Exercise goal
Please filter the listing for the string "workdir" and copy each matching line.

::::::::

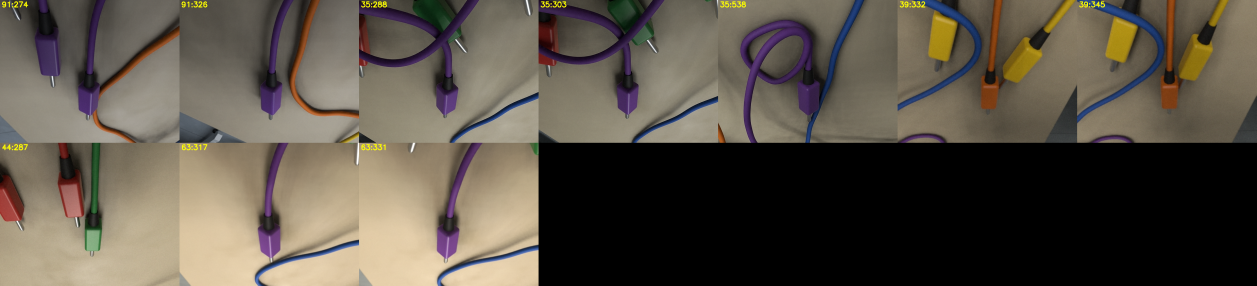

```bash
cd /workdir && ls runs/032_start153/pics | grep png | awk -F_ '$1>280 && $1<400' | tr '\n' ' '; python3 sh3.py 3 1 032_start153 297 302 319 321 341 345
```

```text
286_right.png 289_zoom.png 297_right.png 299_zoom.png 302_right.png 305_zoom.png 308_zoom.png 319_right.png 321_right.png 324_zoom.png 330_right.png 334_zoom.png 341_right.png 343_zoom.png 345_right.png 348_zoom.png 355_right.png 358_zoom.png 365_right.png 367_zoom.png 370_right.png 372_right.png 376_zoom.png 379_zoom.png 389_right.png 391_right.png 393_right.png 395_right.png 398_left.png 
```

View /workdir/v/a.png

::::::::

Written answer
cd /workdir && ls runs/032_start153/pics | grep png | awk -F_ '$1>280 && $1<400' | tr '\n' ' '; python3 sh3.py 3 1 032_start153 297 302 319 321 341 345
View /workdir/v/a.png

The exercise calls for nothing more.